1. Lana Del Rey: I recently read an article that was a plea for everyone to stop talking about Lana Del Rey, an article that I whole-heartedly agree with in theory, but can’t seem to follow in practice. In fact, the article incited me to revisit Lana Del Rey and promptly continue to listen to her music nonstop. I’m undeniably seduced by her tacky ghetto earrings and corny varsity jackets and supposedly collagen-enhanced lips. And her sexy, deep voice that shattered windows on SNL in 2012. And her quintessential American-culture references and vintage-indie-music-video-montages that have apparently been around long before her. Her allegedly manufactured gimmicks have won me over. Shamelessly.
2. Scarlett Johansson: I will always hold true to my belief that she’s a very talented actress. I saw her for the first time as a preteen in The Horse Whisperer, where she gracefully matched Robert Redford’s emotion and intensity. She gave an equally honest and convincing performance in Ghost World and Lost in Translation. But I suffered through The Island and The Nanny Diaries shortly after. I also had mixed feelings about her role in Justin Timberlake’s “What Goes Around Comes Around” music video, where the storyline was alarmingly bland, but I still couldn’t tear myself away from the explosions and Scarlett’s lips.
3. Zooey Deschanel: I’ve watched 500 Days of Summer approximately 500 times. In fact, I left the movie with an entirely wrong message. I was in denial, praying for the sequel (500 days of “fall”-ing back in love) that would bring Tom and Summer together. Zooey was like a fun, cute, indie Katy Perry counterpart who was so much more interesting (replace cupcake breasts and candy cane-printed underwear with retro bangs and frilly, pastel-coloured sundresses). But then came New Girl and she reached her cultural saturation point.

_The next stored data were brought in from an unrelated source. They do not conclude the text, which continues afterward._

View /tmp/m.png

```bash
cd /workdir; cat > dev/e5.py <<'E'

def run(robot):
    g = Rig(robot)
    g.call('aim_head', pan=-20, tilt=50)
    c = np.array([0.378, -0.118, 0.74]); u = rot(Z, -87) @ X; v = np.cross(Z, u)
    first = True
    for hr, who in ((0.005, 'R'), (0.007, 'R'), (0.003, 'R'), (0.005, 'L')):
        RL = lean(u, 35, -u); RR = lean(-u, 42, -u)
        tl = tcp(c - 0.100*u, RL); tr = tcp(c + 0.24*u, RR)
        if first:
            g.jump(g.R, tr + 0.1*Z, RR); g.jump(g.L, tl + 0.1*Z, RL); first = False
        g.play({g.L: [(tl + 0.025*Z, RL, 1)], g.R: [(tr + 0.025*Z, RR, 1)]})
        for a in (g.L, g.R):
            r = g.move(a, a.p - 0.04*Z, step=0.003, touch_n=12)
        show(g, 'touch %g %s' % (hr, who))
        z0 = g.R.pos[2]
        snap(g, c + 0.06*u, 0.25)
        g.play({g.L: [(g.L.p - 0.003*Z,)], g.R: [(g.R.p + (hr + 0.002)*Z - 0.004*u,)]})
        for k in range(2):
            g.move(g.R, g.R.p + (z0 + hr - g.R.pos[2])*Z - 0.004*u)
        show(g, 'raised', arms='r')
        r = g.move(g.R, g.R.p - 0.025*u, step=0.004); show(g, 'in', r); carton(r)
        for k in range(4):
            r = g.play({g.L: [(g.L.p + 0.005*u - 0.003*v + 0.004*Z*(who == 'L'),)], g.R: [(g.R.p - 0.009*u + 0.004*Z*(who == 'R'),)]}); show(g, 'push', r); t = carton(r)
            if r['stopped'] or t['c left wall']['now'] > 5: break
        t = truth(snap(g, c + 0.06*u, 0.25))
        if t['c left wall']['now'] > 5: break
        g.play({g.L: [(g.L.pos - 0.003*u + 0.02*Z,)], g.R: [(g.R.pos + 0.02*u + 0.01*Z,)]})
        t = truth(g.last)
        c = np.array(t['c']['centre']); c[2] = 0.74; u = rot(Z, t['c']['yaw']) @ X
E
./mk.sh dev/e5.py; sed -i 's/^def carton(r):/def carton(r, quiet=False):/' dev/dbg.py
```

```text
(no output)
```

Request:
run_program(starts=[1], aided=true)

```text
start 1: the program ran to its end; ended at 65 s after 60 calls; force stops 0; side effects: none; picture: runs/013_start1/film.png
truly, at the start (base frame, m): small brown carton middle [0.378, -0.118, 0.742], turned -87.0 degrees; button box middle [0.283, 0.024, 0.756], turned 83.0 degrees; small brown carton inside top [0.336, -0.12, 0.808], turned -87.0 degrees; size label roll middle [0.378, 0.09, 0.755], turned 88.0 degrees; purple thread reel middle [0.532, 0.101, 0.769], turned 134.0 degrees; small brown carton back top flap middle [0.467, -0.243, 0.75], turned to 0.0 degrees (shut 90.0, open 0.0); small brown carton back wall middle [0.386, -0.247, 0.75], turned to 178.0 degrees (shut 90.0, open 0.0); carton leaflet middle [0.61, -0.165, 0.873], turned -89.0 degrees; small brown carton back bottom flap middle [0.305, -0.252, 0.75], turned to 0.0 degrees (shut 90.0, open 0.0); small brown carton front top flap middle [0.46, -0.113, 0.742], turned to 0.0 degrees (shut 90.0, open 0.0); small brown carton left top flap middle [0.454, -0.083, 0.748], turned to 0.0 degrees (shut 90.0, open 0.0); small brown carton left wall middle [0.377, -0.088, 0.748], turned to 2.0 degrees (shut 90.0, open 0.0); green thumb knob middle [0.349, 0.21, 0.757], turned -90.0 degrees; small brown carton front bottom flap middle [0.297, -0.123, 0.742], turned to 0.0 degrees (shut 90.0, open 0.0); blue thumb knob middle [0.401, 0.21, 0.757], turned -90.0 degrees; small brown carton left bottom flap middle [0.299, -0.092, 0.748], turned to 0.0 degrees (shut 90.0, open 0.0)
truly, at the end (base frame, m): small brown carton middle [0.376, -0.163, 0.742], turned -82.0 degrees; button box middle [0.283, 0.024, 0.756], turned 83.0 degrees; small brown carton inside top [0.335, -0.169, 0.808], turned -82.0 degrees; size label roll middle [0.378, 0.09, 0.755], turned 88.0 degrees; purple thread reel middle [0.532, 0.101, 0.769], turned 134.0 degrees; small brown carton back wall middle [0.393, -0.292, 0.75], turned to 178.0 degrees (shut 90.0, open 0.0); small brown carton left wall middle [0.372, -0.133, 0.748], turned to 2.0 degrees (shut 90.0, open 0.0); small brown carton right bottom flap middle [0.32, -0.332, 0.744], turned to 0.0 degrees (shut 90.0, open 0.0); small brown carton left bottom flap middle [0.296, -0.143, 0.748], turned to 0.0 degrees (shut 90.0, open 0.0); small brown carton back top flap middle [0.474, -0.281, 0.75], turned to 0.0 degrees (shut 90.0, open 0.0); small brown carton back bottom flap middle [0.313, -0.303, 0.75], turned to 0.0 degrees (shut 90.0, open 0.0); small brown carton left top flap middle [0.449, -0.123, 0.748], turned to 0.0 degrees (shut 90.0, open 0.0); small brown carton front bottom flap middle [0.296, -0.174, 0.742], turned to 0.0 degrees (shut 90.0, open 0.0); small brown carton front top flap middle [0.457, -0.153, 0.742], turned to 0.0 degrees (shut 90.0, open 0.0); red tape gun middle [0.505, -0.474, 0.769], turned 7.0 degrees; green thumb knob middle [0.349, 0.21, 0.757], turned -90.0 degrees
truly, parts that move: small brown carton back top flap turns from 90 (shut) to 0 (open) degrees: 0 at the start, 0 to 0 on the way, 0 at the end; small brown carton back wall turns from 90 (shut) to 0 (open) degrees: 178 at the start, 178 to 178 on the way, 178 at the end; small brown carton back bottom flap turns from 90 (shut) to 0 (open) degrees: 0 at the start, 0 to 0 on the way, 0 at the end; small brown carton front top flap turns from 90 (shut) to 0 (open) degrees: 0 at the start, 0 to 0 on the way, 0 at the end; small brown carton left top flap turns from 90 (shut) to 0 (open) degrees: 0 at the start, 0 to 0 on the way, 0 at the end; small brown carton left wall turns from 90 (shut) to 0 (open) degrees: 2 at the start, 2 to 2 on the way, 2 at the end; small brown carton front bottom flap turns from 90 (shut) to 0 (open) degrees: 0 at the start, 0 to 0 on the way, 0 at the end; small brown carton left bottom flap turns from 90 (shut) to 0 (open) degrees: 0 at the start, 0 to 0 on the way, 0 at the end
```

4. Taylor Swift: Where to begin with this country-pop recently turned rocker-chick? She switches from American Girl in Paris to Red-Dress-Vixen to Dirty-Hair-Punky-Girl-Person-Thing. Ninety-nine per cent of her songs are about boys, Romeos, chasing after boys, boys who she knows are trouble, boys who belong with her, boys she’s never getting back together with, boys with the same name as her, and the list goes on. But I downloaded the entire Red album and played it on repeat for several days. Even as I write this, I feel the inexplicable compulsion to belt out singing, “I don’t know about you but I feel twenty-two-ooh.” And what’s more is that I’m not twenty-two nor do I feel twenty-too (ooh).
5. Diablo Cody: First came Juno, then came Jennifer’s Body. The former won several important awards and the latter I watched through as many YouTube clips I could find, cringing all the while but somehow enjoying the way it filled a hole in my chest that is constantly yearning for bad high school horror films.
6. Jennifer Lawrence: Oops, wrong list. She goes on my “world’s most awesome people list.” Who can resist her self-deprecating humour and unassuming beauty? Not me, not Peeta, not Bradley Cooper, not anyone.
There is an identifiable pattern to my list. These are all individuals that I find stale and superficial, but, embarrassingly, that I can’t quite seem to shake off. Pop culture: 1, Bahar: 0.